Friday, 27 June 2008

Communicating community


The eight or nine years I have been here doesn’t feel very long, but in that time I’ve seen the local authority abolish its network of community development workers twice. The one in place when I arrived was the victim of the budget crisis in about 2002. After a gap, a similar one was put in place with Neighbourhood Renewal Funding (NRF), a funding stream which has now also come to an end. The financial realities of providing such support are unavoidable. Nevertheless, those involved in community development work know that sustained engagement and capacity building is key, so this cycle of brief intense activity and then withdrawal is sad.

The photo is of demolition in progress this week on the Yarborough estate, the only part of the parish to be allocated a worker under both schemes. Major development to create a new Freshney Green estate continues, and some elements of other community development is in place alongside it, so all is not lost.
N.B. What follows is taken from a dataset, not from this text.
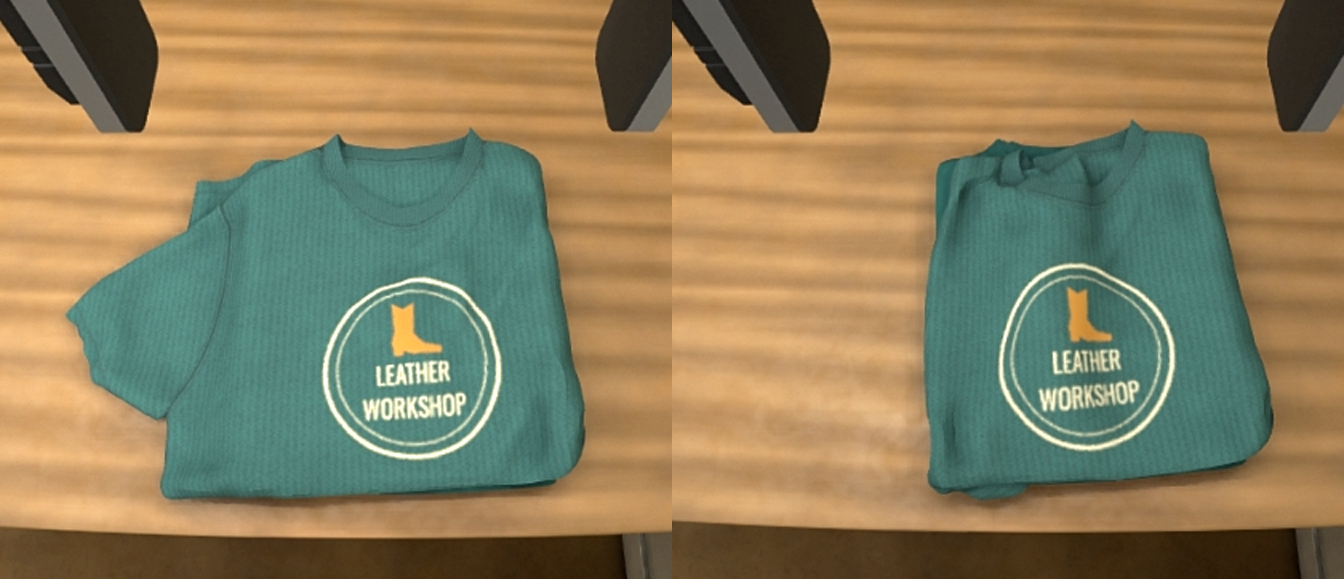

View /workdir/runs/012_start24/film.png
The NRF funded work with which I was involved was the provision of a community magazine centred on each of its target areas (and delivered to every house in and around it). A Community Press Office (now CPO Media) was created and quickly established a significant reputation both in quality and in involving local people. The end of NRF has removed the ability to finance the range of very locally based magazines, but this week three new publications (one each for Cleethorpes, Grimsby and Immingham) will be beginning to drop through doors for which the total distribution will actually be larger than before. Proper market research and the recruitment of a fresh tranche of often younger volunteers also means the Insight magazines have a quite different feel and style.

Somehow I managed to migrate from just helping with the magazine centred on the Yarborough estate to also chairing CPO’s Board of Directors. We met again this week and, after so much planning, were delighted to see the new magazines and discuss where this is all going. The staff have had to work extraordinarily hard to achieve this fresh start with old and new volunteers, and serious work continues to secure the funding needed to ensure the reshaped project’s future, so it is a privilege to remain along side and support what they are seeking to do.